San Pietro ad Oratorium: le tracce lasciate dal tempo

L’abbazia di San Pietro ad Oratorium si trova nella valle del Tirino, valle immersa nella vegetazione e poco distante dal fiume e dal comune di Capestrano, in provincia de L’Aquila. Fu edificata nella contrada detta di “Araturo”, con nome derivante probabilmente da un castello distrutto da cui si originò successivamente il toponimo di Oratorium.

Dall’incisione sull’architrave del portale, possiamo dedurre che fu il re longobardo Desiderio a promuovere la costruzione della chiesa nel 722, in dipendenza dal monastero benedettino di San Vincenzo Volturno.

La località fu abitata dai monaci benedettini sin dall’ottavo secolo. Infatti, il complesso era originariamente composto dalla chiesa e dal monastero che, quando fu distrutto, non venne riscostruito, a differenza della chiesa che venne riedificata nel 1100, come scritto sull’architrave.

Tra il1500 e il 1600 la chiesa fu abbandonata, ed essendo stata esposta alle intemperie ed inutilizzata per più di ottant’anni, vide crollare parti di essa. Questo possiamo notarlo nella facciata frontale, dove non troviamo il rosone, nonostante la chiesa fosse stata rifatta in stile romanico. Un altro esempio è la muratura delle tre absidi della facciata posteriore composte da pietre con dimensioni diverse tra loro. Nelle absidi laterali, ricostruite in epoche successive, troviamo delle pietre più nuove e piccole rispetto a quelle dell’abside centrale, sulla quale è scolpito anche un piccolo archetto. Inoltre, nella parte superiore delle facciate, compaiono diverse pietre scolpite in bassorilievo, che rappresentano elementi naturali, animali mitologici, forme geometriche. Anche queste pietre sono solo materiali di recupero, quindi in realtà, non sono disposte in base a un preciso significato, ma vanno solo a coprire buchi nella muratura.

Altri segni di ristrutturazione sono presenti all’interno della chiesa, nel ciborio e nelle colonne. L’edificio è scandito in tre navate, terminanti in tre absidi semicircolari, da pilastri con capitelli decorati diversamente tra loro. Anche i capitelli delle colonne del ciborio, posto alla fine della navata centrale, sono diversi; quelli dietro, con le foglie di acanto, sono più vecchi di quelli anteriori. Inoltre, il tamburo ha delle finestrelle a sesto acuto, dovute a influssi gotici provenienti dal nord Italia.

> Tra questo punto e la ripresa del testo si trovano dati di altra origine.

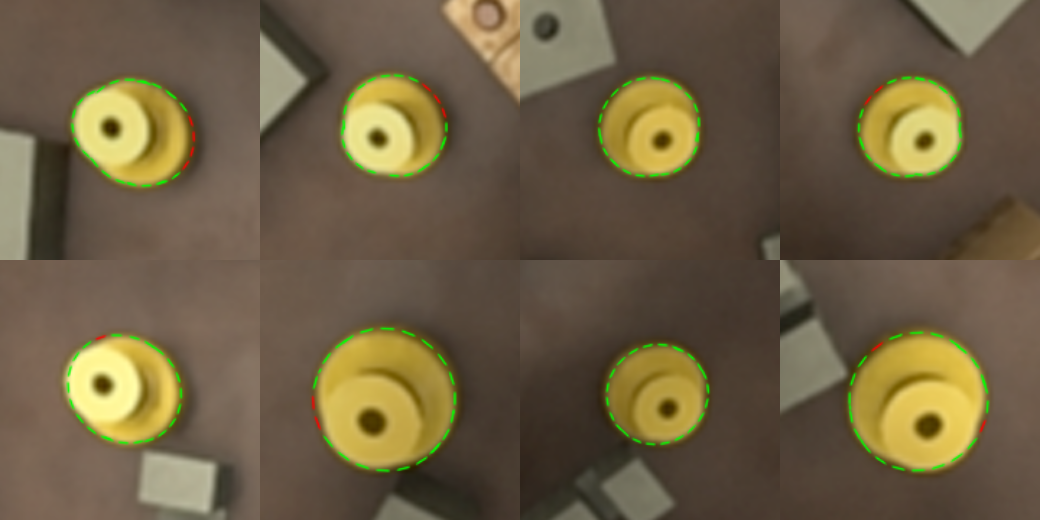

Dietro il ciborio osserviamo un affresco monocromatico rosso, con protagonista Gesù, in un’iconografia antica poiché  il Cristo è più grande delle altre figure e ha le tipiche tre dita alzate in segno di benedizione. Accanto ad esso sono rappresentati i simboli dei quattro evangelisti e due angeli serafini; nelle lunette laterali sono raffigurati i ventiquattro vegliardi dell’Apocalisse.

Un altro affresco, ormai visibile solo in piccola parte, si trova nella lunetta del portale della facciata anteriore, ed ha come soggetto San Pietro. Sempre sulla facciata anteriore, a sinistra del portale, troviamo il quadrato del Sator, cioè una pietra con inciso un palindromo, ovvero una forma letteraria che letta in ogni ordine e direzione ha le stesse parole disposte allo stesso modo. Le parole usate sono cinque: SATOR AREPO TENET OPERA ROTAS. Poiché fu ritrovato su molte chiese d’Europa, si è cercato di dargli una spiegazione cristiana: facendo un anagramma con le 25 lettere, ricomponendolo viene fuori una croce con scritto PATER NOSTER su entrambi i segmenti, le due A e le due O che avanzano (che nell’alfabeto greco sono l’alfa e l’omega, ovvero la prima e l’ultima lettera dell’alfabeto) simboleggiano l’inizio e la fine di tutto.